The crowding problem isn’t necessarily new, but some new factors, including airport staffing shortages, have exacerbated it.
“Many better lounges were crowded before the pandemic,” Mr. Leff said. “Now people are arriving earlier because of the uncertainty of security lines and then finding they have extra time to kill.”
“Now there are even queues outside the lounge, something I had never encountered in the pre-Covid travel era,” wrote Haris Stavridis, the owner of a public relations agency in London, in an email. “Lounges are supposed to be your safe haven, but they’re becoming problematic now.”

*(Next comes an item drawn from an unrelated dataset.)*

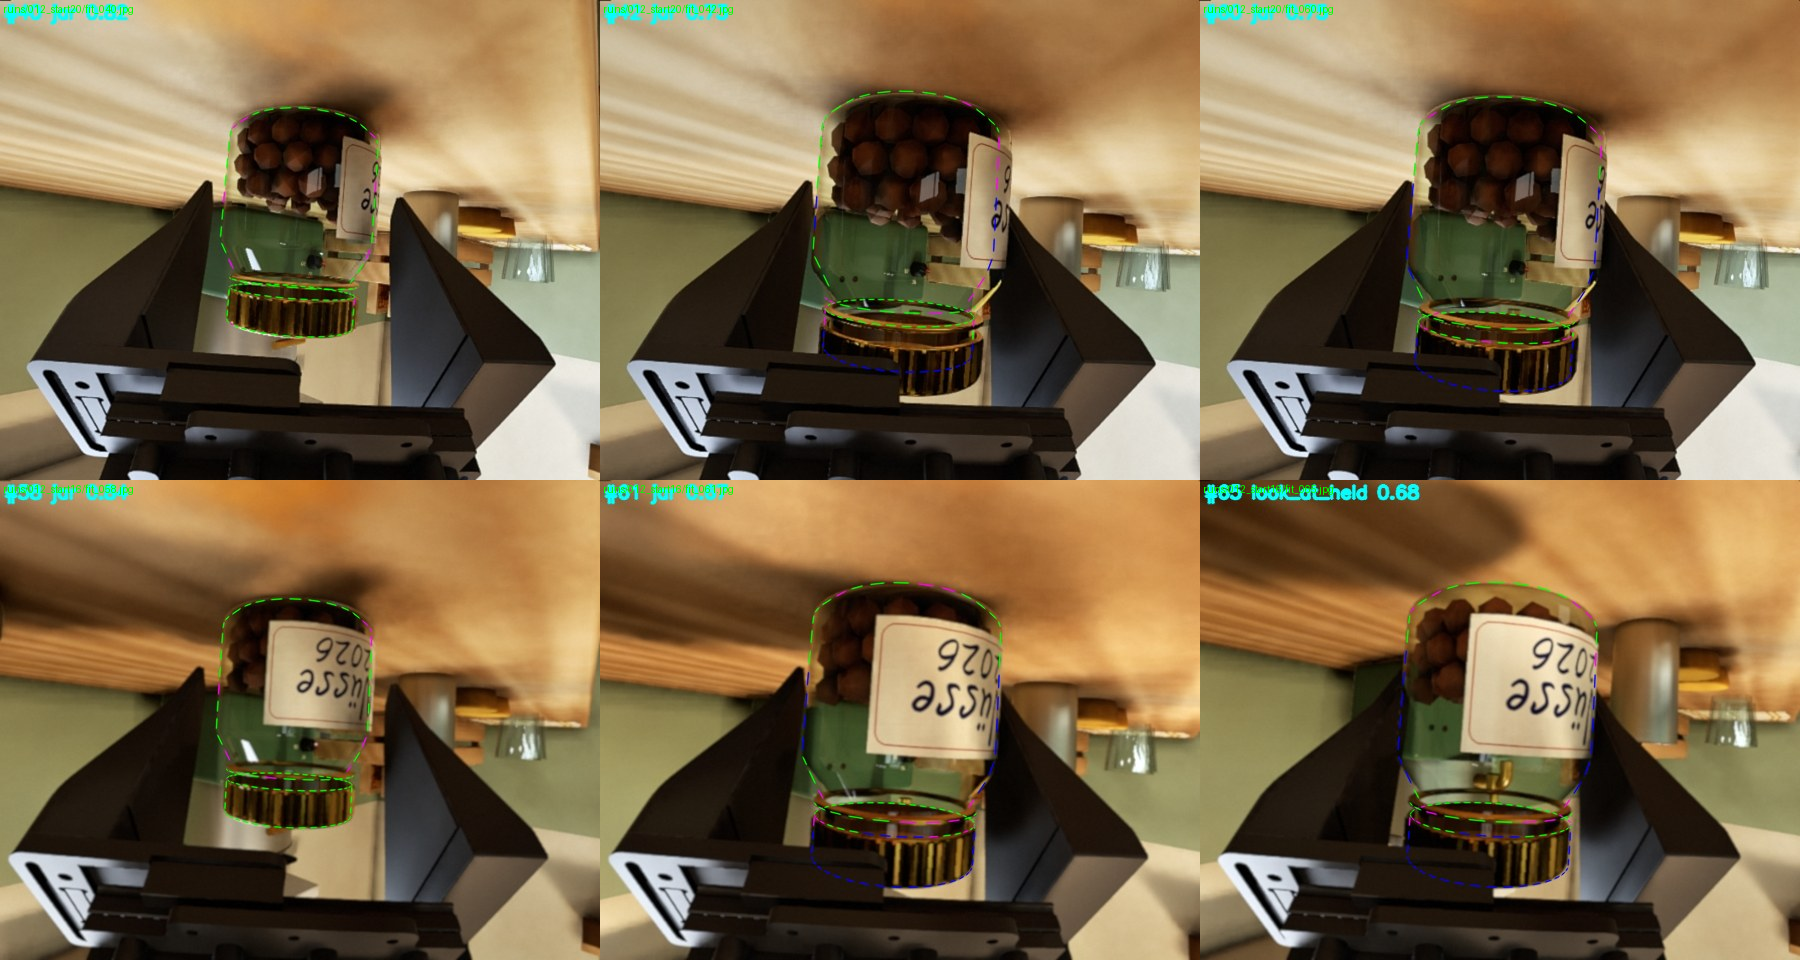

Some clubs are addressing the surge, including Delta Sky Clubs with its new three-hour rule. Though it is nearly doubling the size of its San Francisco Centurion Lounge and tripling its club footprint in Seattle this year, American Express will begin charging cardholders for guests (adults, $50) beginning next year unless a user spends at least $75,000 a year on the card.
Clubs may be victims of their own success, but accessing them may still be the cheapest upgrade-per-perk you can get when flying today.
“Everybody has some kind of privilege now with Amex or miles or buying in,” said Patrick Rollo of Providence, R.I., who travels frequently for his work in real estate. “So, everybody’s going to the lounge.”